March 14, 2006

QB Brees Arrives In New Orleans

After negotiating heavily with the Dolphins, Brees comes back to town for six year deal

QB Drew Brees has signed a six year contract with the Saints, a $60 million deal with a $10 million signing bonus. With starter Aaron Brooks on the way out - via trade to outright release - any day now, the Saints have added a young veteran in Drew Brees who iseems to be diametrically opposite of the Saints' starter of five seasons.

Brooks is tall and strong armed. Brees is put 6'0", and more accurate than powerful. Brooks struggled with consistency throughout his career. After turning on the light switch before the 2004 season, Brees has been steady, reliable and the steward of an offense powered by a dominant runningback.

Brees negotiated a deal that averaged $10 million over six years on Saturday with the Saints, but left town without signing contract. He flew to Miami, where he tried to talk Nick Saban and the Dolphins up to the Saints' price. On Tuesday, the Dolphins walked away from the table and traded for Minnesota QB Daunte Culpepper.

Brees signed the Saints' offer shortly thereafter, marking the biggest free agent signing for the team since the Saints signed Jeff Blake to a four-year deal in February of 2000.

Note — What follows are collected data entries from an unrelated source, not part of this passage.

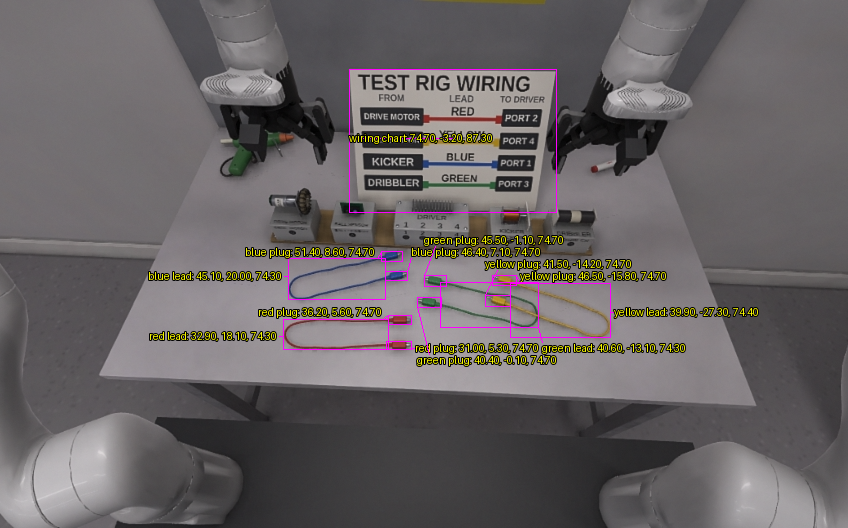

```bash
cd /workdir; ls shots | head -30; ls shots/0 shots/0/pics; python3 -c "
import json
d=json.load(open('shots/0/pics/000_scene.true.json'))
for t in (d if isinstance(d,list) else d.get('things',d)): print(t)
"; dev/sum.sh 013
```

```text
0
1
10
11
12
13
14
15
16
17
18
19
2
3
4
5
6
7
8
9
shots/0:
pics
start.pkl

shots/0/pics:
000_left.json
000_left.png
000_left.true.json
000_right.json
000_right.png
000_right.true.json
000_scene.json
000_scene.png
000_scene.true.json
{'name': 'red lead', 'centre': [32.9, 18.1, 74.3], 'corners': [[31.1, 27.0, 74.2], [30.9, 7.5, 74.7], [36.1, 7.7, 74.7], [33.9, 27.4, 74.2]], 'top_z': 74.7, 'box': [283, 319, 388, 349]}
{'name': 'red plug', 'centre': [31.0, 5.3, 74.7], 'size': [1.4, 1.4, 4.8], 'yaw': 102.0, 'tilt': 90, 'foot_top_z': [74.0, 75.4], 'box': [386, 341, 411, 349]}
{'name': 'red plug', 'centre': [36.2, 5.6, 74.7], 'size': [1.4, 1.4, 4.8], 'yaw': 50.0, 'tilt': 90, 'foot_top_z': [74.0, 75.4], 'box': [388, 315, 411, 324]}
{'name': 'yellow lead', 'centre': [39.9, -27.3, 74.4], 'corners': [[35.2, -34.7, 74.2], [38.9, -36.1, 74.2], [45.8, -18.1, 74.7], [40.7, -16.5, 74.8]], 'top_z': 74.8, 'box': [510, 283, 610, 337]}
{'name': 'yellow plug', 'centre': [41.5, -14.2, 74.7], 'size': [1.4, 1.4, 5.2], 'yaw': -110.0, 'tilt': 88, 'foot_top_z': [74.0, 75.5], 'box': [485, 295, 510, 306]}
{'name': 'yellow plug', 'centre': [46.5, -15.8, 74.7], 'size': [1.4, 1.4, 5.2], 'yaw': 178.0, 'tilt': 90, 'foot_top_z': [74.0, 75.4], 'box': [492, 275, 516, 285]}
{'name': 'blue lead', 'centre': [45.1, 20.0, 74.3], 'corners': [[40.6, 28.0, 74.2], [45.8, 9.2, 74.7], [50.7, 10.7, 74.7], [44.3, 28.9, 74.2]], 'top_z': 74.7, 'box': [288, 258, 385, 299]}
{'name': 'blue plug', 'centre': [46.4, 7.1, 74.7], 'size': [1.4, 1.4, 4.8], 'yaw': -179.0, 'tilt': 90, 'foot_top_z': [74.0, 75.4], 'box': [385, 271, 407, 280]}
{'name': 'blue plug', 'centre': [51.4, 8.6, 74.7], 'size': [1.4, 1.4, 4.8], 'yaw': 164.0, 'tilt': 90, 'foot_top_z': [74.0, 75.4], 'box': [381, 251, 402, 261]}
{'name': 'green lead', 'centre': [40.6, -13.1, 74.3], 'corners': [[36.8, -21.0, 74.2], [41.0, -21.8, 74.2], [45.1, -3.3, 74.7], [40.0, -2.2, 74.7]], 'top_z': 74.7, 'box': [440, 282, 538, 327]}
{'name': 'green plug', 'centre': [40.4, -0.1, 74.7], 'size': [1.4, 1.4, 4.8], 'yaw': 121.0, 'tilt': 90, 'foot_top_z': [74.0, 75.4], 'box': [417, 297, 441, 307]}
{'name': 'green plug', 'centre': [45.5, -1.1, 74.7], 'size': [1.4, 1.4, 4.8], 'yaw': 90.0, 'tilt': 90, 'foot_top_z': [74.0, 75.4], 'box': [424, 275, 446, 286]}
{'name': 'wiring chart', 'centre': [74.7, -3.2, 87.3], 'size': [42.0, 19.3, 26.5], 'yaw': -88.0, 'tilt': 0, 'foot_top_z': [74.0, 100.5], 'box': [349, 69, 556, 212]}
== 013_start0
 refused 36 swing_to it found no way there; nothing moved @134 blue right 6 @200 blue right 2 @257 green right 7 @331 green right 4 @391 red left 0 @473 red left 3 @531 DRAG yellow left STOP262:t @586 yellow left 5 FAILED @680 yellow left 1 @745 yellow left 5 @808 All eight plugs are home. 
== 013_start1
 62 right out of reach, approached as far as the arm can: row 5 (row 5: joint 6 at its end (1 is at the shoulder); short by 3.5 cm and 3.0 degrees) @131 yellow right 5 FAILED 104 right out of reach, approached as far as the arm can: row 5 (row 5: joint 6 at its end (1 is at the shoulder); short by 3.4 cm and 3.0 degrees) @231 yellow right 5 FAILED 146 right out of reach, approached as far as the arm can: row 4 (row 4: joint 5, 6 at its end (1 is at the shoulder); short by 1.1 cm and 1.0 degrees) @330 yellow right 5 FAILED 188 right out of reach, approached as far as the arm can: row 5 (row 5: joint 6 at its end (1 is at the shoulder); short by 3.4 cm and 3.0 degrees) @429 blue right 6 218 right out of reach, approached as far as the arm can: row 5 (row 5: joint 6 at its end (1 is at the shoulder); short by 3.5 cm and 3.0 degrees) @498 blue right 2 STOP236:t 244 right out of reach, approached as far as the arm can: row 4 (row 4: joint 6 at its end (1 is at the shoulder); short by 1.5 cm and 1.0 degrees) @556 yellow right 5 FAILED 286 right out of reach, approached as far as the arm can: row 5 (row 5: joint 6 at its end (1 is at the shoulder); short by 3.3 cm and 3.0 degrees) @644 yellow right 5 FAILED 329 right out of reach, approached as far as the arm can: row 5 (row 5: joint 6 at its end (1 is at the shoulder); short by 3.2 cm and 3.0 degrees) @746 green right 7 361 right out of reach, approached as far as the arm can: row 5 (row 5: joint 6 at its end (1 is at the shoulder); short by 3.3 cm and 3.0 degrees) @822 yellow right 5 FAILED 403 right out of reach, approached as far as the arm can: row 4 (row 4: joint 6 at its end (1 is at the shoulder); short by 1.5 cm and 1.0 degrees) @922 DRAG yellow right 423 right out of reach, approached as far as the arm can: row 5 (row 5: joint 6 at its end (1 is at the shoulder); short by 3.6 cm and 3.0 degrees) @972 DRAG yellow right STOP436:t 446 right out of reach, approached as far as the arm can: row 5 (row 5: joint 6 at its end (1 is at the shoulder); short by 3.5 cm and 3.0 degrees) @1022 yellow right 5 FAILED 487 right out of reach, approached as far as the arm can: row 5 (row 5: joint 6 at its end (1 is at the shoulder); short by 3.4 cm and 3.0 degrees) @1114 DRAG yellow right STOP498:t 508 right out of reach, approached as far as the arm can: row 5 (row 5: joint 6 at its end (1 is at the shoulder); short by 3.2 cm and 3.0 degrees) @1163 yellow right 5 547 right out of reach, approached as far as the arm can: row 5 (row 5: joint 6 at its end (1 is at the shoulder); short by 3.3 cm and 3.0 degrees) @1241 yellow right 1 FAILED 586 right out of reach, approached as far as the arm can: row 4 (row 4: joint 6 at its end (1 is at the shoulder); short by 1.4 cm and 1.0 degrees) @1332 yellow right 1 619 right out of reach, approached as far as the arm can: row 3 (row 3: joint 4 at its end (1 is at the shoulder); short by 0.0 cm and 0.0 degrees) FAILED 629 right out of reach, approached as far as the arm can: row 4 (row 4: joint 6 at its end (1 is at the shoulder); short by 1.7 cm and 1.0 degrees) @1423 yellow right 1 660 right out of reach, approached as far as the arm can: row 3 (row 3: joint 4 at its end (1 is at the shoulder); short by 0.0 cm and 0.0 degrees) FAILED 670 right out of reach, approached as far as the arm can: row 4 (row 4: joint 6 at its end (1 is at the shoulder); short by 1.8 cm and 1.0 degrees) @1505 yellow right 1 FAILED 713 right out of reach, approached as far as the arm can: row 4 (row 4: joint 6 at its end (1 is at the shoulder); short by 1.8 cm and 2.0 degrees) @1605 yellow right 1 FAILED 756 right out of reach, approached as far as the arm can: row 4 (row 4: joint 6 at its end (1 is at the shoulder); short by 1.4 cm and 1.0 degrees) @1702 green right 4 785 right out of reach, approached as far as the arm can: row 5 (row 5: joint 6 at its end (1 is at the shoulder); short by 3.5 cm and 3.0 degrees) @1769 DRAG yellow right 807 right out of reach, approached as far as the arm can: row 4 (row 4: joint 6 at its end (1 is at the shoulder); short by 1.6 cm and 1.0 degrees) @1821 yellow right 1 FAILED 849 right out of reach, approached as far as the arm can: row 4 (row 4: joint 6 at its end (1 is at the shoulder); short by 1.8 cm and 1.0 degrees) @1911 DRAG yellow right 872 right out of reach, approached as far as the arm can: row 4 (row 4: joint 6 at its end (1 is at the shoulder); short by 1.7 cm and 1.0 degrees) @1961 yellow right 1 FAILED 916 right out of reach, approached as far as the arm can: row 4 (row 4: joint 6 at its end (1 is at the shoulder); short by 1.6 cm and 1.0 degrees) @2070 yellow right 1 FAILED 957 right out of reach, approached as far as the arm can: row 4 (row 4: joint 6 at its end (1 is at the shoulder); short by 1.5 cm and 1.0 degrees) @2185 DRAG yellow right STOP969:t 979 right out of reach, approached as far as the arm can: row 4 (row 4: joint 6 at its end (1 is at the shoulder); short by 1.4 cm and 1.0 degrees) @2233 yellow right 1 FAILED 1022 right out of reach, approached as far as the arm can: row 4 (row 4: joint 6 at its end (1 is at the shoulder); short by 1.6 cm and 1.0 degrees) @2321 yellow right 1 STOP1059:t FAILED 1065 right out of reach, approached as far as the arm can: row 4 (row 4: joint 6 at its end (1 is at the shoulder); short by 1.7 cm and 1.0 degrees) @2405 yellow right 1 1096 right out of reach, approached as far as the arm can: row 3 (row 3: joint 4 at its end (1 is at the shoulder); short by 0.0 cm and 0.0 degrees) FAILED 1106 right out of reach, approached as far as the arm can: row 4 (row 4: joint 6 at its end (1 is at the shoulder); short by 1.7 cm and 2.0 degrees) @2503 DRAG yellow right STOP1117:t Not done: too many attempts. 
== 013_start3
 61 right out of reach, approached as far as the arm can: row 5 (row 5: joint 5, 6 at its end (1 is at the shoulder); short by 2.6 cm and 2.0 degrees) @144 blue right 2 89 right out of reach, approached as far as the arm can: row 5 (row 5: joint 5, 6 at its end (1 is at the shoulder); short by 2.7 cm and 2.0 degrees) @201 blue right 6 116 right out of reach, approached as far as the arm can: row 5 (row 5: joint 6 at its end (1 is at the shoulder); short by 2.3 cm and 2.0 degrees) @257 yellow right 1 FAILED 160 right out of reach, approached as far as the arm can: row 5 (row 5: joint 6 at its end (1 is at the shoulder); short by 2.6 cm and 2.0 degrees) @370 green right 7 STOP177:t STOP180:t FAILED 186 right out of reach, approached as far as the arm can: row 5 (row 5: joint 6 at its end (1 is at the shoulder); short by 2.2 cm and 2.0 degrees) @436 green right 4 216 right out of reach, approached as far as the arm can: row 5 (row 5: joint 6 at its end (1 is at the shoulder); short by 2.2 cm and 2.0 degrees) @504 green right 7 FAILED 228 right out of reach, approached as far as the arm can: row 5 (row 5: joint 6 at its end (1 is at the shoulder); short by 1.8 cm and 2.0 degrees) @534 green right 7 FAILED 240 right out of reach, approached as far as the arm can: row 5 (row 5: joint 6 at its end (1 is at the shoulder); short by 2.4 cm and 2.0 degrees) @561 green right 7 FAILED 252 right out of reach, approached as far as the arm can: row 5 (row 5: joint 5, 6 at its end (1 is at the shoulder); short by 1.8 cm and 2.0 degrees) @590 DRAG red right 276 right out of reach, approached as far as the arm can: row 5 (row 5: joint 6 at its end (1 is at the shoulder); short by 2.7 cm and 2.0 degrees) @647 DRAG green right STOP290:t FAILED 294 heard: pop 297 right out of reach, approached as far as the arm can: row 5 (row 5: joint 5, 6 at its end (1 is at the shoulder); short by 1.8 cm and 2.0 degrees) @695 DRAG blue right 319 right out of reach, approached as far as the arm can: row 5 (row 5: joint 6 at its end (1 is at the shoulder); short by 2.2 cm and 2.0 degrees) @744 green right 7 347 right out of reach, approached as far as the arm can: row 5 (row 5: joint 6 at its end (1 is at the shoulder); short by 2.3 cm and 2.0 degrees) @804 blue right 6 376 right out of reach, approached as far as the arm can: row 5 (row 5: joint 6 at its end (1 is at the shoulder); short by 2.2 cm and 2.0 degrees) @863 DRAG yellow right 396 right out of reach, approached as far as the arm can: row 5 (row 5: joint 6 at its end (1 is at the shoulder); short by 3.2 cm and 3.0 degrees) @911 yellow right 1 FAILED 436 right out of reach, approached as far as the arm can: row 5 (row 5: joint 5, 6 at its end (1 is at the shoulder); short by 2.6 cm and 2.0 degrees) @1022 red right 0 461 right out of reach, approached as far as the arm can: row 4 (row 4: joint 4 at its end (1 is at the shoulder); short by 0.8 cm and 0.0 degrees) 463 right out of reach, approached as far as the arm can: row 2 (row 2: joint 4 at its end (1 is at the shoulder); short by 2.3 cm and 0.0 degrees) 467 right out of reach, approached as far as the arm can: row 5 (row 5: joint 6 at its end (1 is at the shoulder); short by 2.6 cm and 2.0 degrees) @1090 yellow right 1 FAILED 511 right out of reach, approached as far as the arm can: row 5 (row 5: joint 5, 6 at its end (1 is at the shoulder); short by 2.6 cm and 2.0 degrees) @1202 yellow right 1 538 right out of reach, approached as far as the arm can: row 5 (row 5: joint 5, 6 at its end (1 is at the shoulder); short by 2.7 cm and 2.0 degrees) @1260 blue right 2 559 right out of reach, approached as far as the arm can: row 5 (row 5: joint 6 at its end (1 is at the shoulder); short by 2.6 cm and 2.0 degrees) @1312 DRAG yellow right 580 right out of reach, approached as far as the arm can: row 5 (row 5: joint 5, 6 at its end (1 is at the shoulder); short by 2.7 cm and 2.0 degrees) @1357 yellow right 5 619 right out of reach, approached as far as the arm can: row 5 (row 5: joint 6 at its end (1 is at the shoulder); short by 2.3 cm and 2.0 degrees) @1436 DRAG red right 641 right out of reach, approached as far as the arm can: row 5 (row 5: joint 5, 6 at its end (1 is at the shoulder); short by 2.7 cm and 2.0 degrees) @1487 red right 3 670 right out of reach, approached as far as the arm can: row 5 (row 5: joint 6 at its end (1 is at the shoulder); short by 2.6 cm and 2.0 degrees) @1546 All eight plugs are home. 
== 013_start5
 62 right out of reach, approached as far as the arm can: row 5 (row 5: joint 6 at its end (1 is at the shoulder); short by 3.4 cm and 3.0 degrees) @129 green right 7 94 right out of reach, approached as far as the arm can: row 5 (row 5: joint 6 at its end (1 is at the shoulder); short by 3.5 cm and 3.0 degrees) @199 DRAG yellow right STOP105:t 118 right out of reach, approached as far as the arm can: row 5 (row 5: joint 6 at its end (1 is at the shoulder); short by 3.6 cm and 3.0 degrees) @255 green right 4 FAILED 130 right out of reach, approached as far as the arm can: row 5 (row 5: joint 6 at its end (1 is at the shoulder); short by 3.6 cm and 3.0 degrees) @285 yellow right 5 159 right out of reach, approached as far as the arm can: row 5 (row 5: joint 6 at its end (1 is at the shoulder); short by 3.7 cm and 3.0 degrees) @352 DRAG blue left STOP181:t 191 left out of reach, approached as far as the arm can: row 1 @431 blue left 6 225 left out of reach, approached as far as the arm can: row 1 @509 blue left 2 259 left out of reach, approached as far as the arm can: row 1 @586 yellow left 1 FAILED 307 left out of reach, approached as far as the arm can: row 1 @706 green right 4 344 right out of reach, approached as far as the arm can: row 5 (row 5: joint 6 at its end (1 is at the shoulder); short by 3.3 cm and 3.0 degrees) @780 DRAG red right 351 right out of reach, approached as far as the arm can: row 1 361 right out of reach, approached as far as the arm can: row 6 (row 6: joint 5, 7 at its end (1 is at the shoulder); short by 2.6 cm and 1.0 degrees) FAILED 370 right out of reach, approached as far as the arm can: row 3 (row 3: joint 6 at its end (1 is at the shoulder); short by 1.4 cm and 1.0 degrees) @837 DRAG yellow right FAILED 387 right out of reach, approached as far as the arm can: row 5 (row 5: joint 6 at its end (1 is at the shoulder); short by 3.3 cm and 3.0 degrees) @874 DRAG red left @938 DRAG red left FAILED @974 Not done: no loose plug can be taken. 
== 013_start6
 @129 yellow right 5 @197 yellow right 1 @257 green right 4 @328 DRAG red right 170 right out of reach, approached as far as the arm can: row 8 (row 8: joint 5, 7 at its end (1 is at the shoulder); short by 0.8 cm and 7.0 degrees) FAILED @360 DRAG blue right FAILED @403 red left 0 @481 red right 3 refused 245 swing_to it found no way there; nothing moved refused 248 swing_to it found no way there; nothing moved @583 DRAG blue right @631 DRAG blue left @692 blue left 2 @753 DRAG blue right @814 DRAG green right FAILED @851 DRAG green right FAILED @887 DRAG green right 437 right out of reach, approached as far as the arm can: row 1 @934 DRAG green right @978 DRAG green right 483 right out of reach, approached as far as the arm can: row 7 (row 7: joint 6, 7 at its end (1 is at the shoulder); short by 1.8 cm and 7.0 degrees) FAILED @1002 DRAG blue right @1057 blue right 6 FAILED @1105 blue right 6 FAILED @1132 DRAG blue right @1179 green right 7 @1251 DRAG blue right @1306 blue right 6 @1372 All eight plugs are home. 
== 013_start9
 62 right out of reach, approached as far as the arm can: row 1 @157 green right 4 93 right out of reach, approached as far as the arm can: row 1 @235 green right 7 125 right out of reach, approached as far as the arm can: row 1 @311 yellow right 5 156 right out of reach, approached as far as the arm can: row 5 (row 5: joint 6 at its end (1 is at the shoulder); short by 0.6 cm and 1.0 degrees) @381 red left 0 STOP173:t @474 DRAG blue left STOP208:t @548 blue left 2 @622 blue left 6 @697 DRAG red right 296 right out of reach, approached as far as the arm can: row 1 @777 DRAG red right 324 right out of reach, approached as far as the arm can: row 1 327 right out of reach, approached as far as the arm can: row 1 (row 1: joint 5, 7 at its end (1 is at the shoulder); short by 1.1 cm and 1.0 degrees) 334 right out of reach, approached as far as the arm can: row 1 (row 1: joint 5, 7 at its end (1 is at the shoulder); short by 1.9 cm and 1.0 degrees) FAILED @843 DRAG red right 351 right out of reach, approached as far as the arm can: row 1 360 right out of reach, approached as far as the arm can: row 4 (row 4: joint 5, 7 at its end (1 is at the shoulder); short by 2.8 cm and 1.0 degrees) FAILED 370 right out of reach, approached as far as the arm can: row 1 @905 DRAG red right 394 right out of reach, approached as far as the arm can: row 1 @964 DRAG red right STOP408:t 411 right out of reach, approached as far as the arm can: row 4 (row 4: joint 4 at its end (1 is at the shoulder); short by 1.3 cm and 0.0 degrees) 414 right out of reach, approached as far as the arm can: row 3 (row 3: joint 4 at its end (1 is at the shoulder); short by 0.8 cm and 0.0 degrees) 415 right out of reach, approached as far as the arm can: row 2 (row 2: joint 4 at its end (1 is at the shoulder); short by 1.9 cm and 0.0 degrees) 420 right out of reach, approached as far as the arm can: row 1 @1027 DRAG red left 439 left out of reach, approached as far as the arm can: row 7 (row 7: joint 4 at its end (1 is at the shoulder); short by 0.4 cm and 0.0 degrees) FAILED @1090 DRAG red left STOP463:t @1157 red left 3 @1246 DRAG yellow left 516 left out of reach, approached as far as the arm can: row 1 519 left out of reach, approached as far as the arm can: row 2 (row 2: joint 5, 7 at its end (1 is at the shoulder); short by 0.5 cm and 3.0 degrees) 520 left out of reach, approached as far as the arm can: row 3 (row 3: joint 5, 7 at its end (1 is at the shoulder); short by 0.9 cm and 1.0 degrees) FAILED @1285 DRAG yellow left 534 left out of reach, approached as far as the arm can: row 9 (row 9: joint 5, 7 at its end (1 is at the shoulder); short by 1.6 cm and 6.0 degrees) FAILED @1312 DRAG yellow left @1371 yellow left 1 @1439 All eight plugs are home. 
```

The contract includes a $8 million signing bonus and $2 million in base salary this season that is fully gauranteed this season. In 2007, Brees is set to earn a $3 million in base salary and a whopping $12 million roster bonus in 2007. Brees had reportedly been looking for $10 million per season and got it, but the massive roster bonus in 2007 dictates today that the contract will not stand in one calendar year. Even though the Saints are one of the more cap healthy teams in the league, a 2007 cap hit of at least $15 million is not something that will stand. The Saints are forcing themselves today to either cut Brees next February or renegotiate the deal to spread the cap hit out over the length of the contract.

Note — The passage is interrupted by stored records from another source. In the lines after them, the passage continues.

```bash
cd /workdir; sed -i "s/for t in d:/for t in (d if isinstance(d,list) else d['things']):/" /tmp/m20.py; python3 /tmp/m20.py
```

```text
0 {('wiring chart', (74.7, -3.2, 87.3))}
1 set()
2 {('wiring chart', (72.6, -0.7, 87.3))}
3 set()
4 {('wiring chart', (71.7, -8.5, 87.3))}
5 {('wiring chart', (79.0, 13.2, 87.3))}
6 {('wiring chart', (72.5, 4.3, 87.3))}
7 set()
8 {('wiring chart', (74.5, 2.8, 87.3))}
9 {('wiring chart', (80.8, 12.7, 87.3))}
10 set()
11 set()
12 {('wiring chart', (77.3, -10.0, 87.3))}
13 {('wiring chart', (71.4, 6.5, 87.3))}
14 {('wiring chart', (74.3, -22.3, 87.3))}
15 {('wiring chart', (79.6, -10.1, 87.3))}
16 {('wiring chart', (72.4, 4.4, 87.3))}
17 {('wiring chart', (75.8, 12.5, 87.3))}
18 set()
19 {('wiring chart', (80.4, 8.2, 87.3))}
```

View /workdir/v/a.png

Because of this, this $60 million deal may very well end up being a one year, $10 million deal, just under the new CBA franchise tag values for quarterbacks. Because of this, recent speculation that the Saints will trade out of the #2 overall pick in this April's NFL Draft - and not draft USC QB Matt Leinart - may be a "smoke screen" from the Saints front office. The Saints will likely entertain offers for the pick but Brees' contract seems intentionally built to be a short-term deal.

At Purdue, Brees was known as a gutsy, inspiring leader with a live, accurate arm and a knack for winning. He was 4th and 3rd in Heisman voting in his final two seasons, won the Maxwell Award for college player of the year, and was the 32nd overall pick by the San Diego Chargers in 2001. He saw little playing time as a rookie, appearing in only one game. For the next two seasons, Brees struggled with consistency.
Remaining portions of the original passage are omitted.